И он перестал ходить в пабы один. Он читал, выходил куда-нибудь поесть, заваливался в постель, утомленный ходьбой: и почему это в Лондоне нога болит сильнее? В воскресенье вечером у него мелькнула мысль – это не на шесть недель, это навечно. В постели он думал: вот я заладил о ее зависимости от меня, а может, дело обстоит прямо противоположным образом.
Так что когда Руперт в понедельник позвонил ему, сообщил, что старая тетя Долли умерла, и спросил, не хочет ли он съездить в Суссекс, немного поддержать Дюши, он, разумеется, согласился.

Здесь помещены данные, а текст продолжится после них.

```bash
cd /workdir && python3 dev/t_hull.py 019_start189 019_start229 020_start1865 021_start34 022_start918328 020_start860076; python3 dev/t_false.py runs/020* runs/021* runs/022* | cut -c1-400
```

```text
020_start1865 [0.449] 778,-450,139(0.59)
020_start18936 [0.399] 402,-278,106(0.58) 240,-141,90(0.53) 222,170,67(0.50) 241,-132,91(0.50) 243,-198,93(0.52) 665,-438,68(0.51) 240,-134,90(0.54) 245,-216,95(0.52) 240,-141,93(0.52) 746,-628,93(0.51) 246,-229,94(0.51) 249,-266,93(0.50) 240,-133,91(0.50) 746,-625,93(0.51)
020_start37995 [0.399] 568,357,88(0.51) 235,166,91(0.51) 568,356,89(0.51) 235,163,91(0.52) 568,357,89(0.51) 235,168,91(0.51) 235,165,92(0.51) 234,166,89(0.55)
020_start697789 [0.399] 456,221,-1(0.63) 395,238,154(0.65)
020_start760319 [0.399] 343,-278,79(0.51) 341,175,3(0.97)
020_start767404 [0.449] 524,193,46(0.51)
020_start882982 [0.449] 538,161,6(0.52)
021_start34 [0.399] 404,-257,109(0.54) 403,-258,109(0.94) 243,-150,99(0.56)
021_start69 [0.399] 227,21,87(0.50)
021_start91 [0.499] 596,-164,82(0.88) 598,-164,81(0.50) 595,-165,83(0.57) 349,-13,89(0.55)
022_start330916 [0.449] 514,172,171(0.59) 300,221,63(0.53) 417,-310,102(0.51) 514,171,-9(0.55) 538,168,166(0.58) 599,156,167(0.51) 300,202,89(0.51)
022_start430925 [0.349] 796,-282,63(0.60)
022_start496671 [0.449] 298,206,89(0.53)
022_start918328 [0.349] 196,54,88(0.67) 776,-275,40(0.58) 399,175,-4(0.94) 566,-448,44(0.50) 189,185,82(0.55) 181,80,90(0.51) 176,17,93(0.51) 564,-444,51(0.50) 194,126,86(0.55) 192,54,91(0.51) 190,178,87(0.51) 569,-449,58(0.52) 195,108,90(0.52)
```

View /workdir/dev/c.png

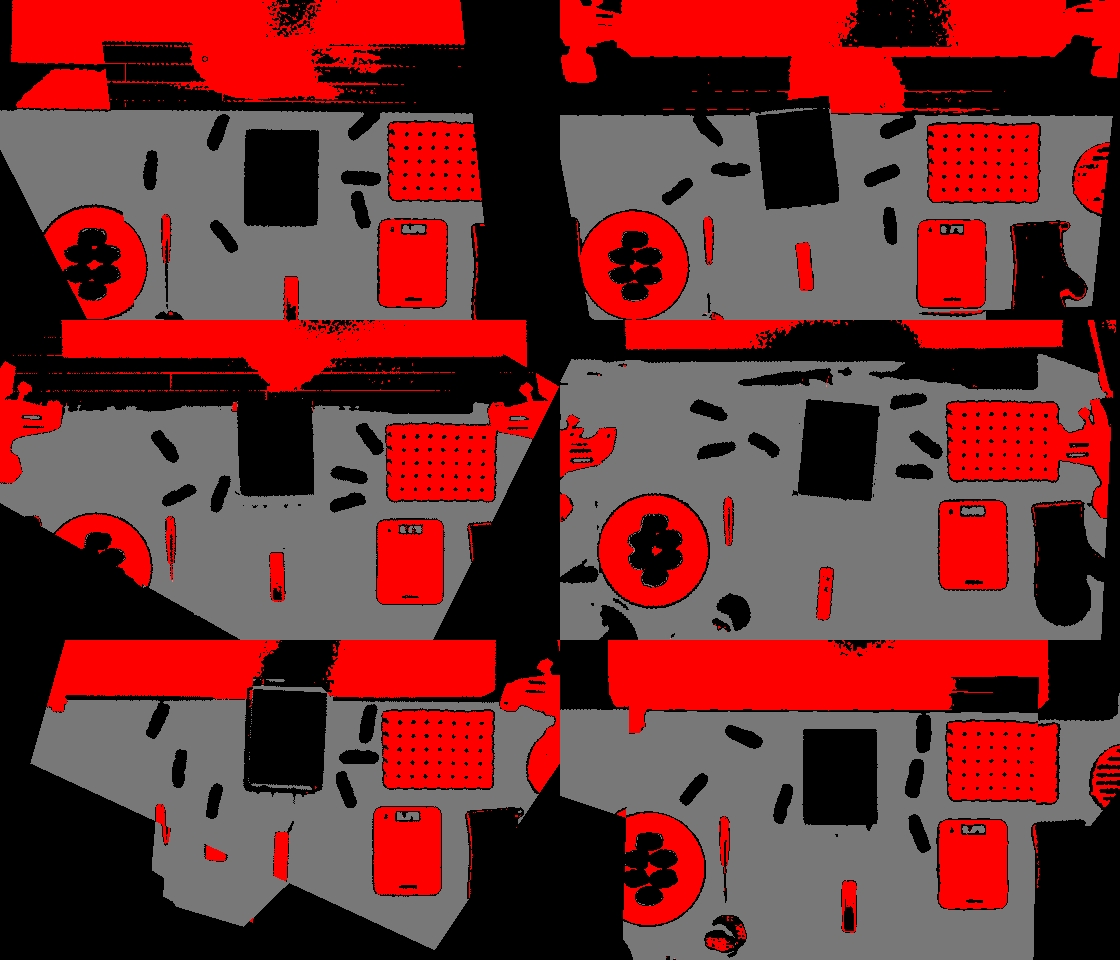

Правильно он поступил, расставшись с ней, думал он на следующее утро, направляясь за рулем в Хоум-Плейс. Не мог он оставаться просто добряком-покровителем, изображать невозмутимое равнодушие, которого не чувствовал. Тот момент в кухне всплывал в памяти вновь и вновь. Ее красота, ее шок, вызванный ожогом, и ее полное непонимание, как он к ней относится, поразили его настолько, что он просто не выдержал. Если бы он остался там, он выложил бы ей всю правду, и его шансы на то, что из этого что-нибудь выйдет, свелись к нулю. Ему пришлось уехать.
Приезд в давно знакомый дом стал утешением. Дюши искренне обрадовалась ему.
– Мне кажется, она умерла мгновенно, – сказала она, – от инфаркта или инсульта, но так или иначе, больно ей не было.
– Однако вам будет недоставать ее, – высказался он.
– Знаете, на самом деле вряд ли. Она стала такой немощной. Трудно поддерживать связь с тем, чья жизнь в этом и состоит, вам не кажется?
– Очень трудно.
Когда члены семьи, собравшиеся на похороны, разъехались, и он готовился поступить так же, Дюши сказала:
– Руперт говорил мне, что вы уволились с работы и намерены вернуться к живописи. Где вы собираетесь заниматься ею?
Он ответил, что пока не знает. Но не в Лондоне – это невозможно, добавил он.
– Вы возвращаетесь во Францию? Кажется, вы говорили, что у вас там дом?
– Скорее, жилье. Верхние два этажа над кафе. Даже не знаю. В любом случае я думал задержаться здесь до свадьбы Полли.
Пауза. Дюши намазала свой тост тончайшим слоем масла.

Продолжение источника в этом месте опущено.